In the spirit of Kantian deontology of what ought to be under all circumstances, I may obey the tax law without any further reflection or discussion. But if I should hold to a consequentialist view about moral decision-making, I may reflect on the consequences of my tax declaration and payment and agonize about my choices. If these prove to be unpalatable, I may search for modified versions of the two positions and hopefully find a mediatory solution. I may, for instance, embark upon legal tax avoidance such as investing my funds in tax-exempt obligations and creating and supporting charitable foundations. I may rearrange my business in such a way that it no longer produces a taxable income. I may even decide to leave the country and move to a place with fewer tax collectors. Where there is liberty there is home.

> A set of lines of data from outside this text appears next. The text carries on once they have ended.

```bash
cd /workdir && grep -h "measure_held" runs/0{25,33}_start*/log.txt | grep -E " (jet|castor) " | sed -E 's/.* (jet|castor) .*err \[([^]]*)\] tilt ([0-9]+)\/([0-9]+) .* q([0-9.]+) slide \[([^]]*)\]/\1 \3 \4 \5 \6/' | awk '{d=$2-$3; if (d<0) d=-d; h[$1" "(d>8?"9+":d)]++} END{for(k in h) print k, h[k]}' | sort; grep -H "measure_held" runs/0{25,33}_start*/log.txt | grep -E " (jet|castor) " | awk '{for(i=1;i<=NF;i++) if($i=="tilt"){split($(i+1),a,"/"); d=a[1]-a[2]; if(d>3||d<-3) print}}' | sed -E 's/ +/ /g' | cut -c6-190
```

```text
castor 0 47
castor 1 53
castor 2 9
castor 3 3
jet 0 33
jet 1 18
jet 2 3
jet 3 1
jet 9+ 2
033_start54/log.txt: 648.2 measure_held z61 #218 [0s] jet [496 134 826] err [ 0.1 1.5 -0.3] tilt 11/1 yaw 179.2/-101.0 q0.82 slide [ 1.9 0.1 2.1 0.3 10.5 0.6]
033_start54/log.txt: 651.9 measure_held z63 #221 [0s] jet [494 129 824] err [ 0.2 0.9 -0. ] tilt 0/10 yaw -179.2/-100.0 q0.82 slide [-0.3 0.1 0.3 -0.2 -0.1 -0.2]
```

Telling the truth is a basic duty, but it cannot possibly cover every conceivable situation and outrank all other obligations, not even in tax matters. Where it comes into conflict with the duty to save human life, for instance, it must give way to the latter; the preservation of human life ranks higher on the hierarchical scale. I may deceive, betray, and fool an assassin in pursuit of his victim. But may I deceive and outwit a robber who is about to "make off with my or my neighbor's automobile? May I mislead a thief who occasionally takes my newspaper? Private property is an important factor in the preservation of life, the productivity of labor, and peaceful social cooperation. Stealing possessions is therefore an assault not only on the person but also on society. But we must guard against the temptation to elevate property to the status of an idol higher than human life itself. It is conceivable that, as with lying, stealing becomes morally defensible when the alternative is a risk to life itself. A Kosovo family may become so destitute and the police so brutal that they have no choice but to steal food in order to survive.

Stealing is not defensible morally even if it is done by majority vote. In a society of three individuals, the vote of two to plunder the third member is evil-minded and immoral. Similarly, in a society of 275 million people, the vote of the majority to pillage its affluent members is unscrupulous and immoral. Yet, political majorities all over the globe practice it, calling it "redistribution" and citing notions of "fairness," "justice," or "welfare." In politics, the prohibitory rule not to steal readily gives way to majority rule. The will of the majority as managed and manipulated by political leaders suffers no moral dilemma; might is the measure of right.

Without civic morality society is bound to suffer; without private morality we wrong ourselves with our own action and afflict and corrupt civic morality.